It’s a stark number but it marks one of the state’s lowest road tolls in more than two decades.
Up to the end of July, the state has second lowest number of deaths this century, 43 people, compared to 42 in 2018.
Five more have lost their lives since.
RAA road safety manager Charles Mountain welcomed the state government-recorded figures but added; “However, 43 lives lost is 43 too many”.
The losses compare to 61 to the end of July in 2021, and were recorded during an intensive pre-March state election road maintenance blitz.
Mr Mountain credited a vision to reduce the road toll to zero, better road maintenance and new roads.

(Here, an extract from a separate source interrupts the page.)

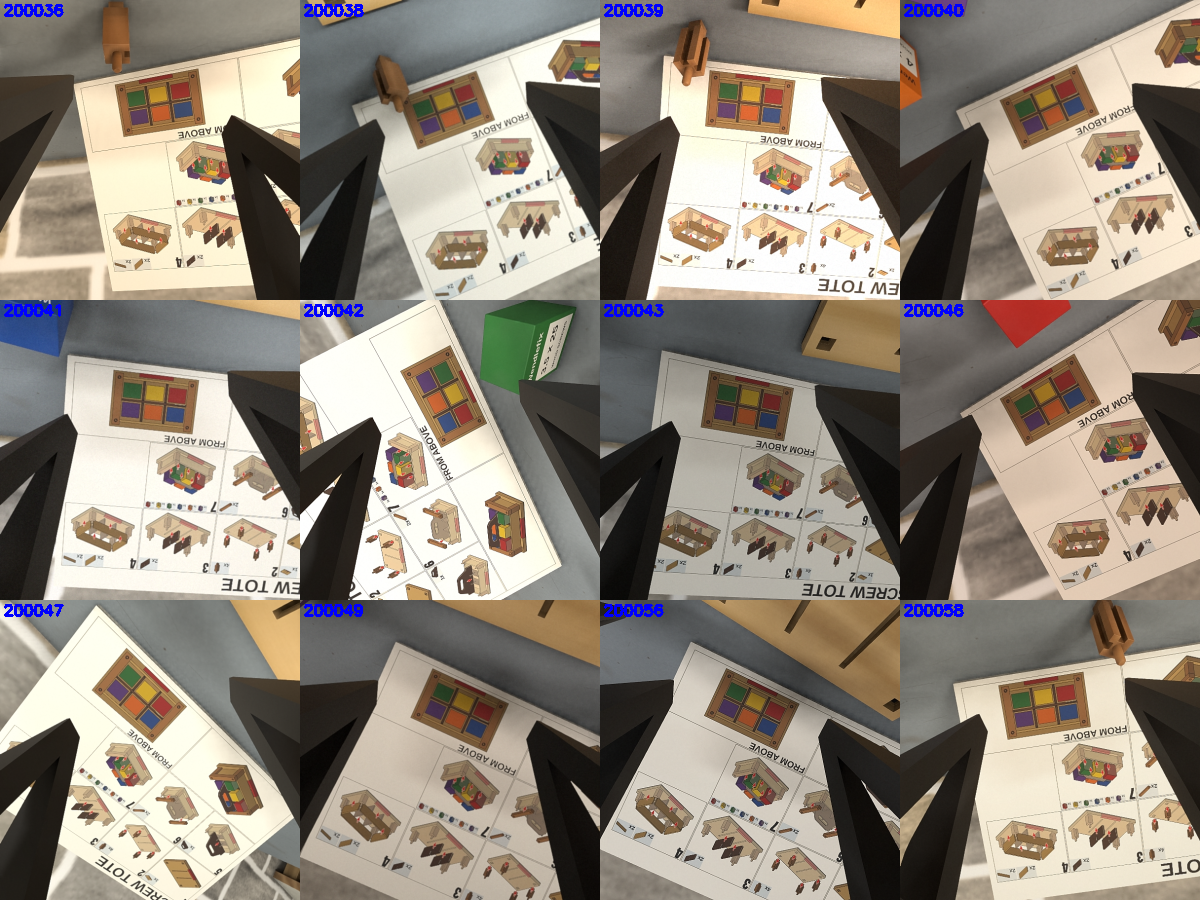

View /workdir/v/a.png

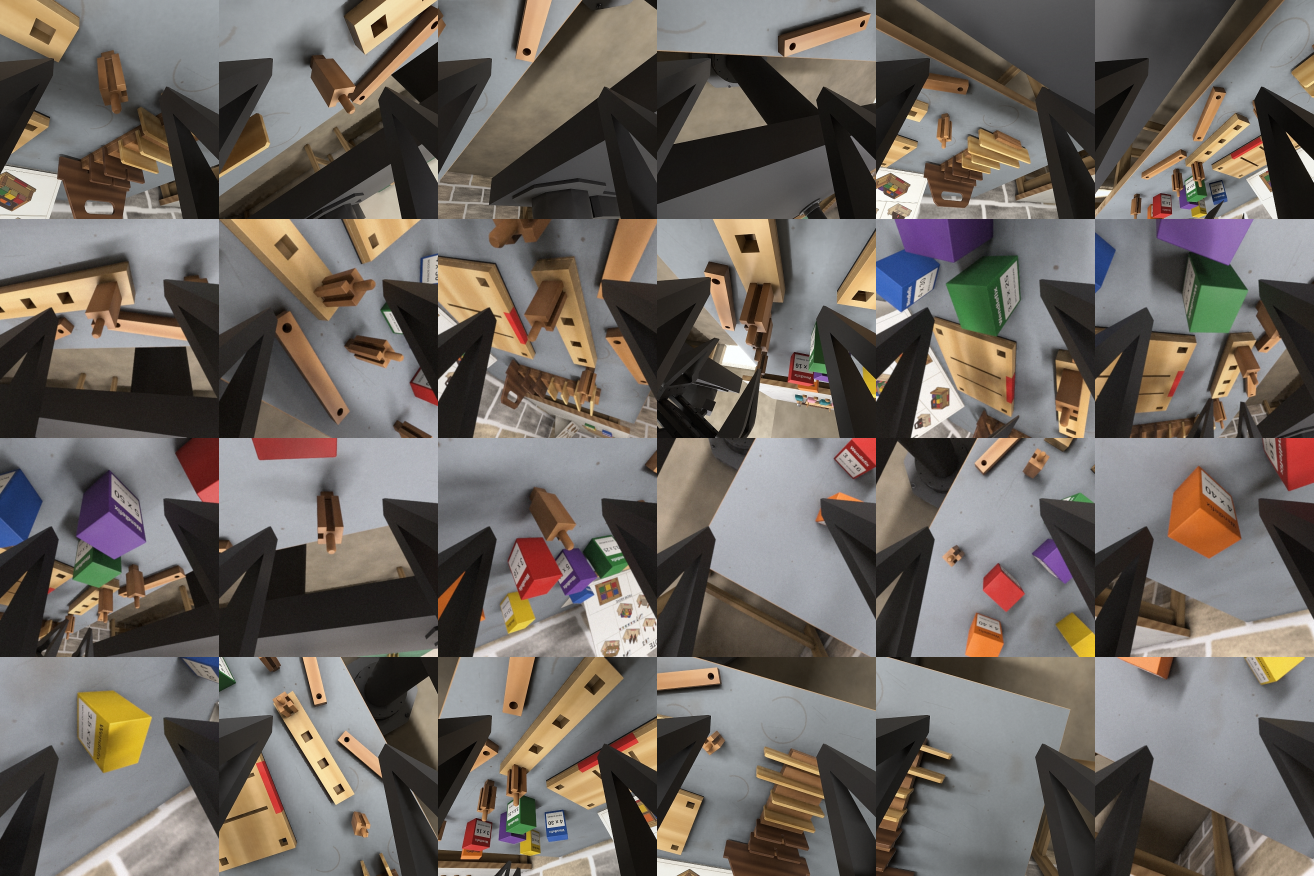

He said serious road injuries were also down, 347 to the end of June compared to 448 for the same period in 2021.
“RAA believes that ongoing investment in both road maintenance, together with targeted upgrade of roads and intersections across the network, is critical to reducing the likelihood and severity of crashes,’’ he said.
Mr Mountain said the latest figures showed more than two thirds of lives lost on SA roads in the first half of this year were on regional roads.
“Single vehicle run-off road crash types continue to be the most common in the first half of 2022, accounting for 59 per cent of all lives lost on South Australian roads,’’ he said.
“This increases to 67 per cent of those lives lost on regional roads.
“We support the State Government’s road safety vision of zero lives lost on our roads by 2050, and the 10-year targets of at least a 50 per cent reduction in lives lost and at least a 30 per cent reduction in serious injuries per capita on SA roads.”
The figures also show all road user types have recorded fewer lives lost in 2022 than the five-year 2016-2020 average.
Death statistics by month have only been recorded since 2000.
But one in three lives lost in the first half of 2022 were people younger than 30, which is slightly above the five-year average.
Older South Australians are safer on the roads so far this year. Seven people have lost their lives aged between 50 and 69 in the first half of this year, compared with 22 lives lost in this age group in the corresponding period last year.
Officer in charge of the traffic services branch superintendent Bob Gray said the figures were encouraging.
“It is encouraging to see the lives lost on our roads are fewer than at this time last year but there are still too many families who lose loved ones to road trauma every year,’’ he said.
“It is the responsibility of every single one of us to consciously change our driving behaviour to reduce the risk of death or serious injury to ourselves and other road users.
“Every choice to drink or drug drive, exceed the speed limit, be distracted, not wear a seat belt or drive dangerously is risking a life.”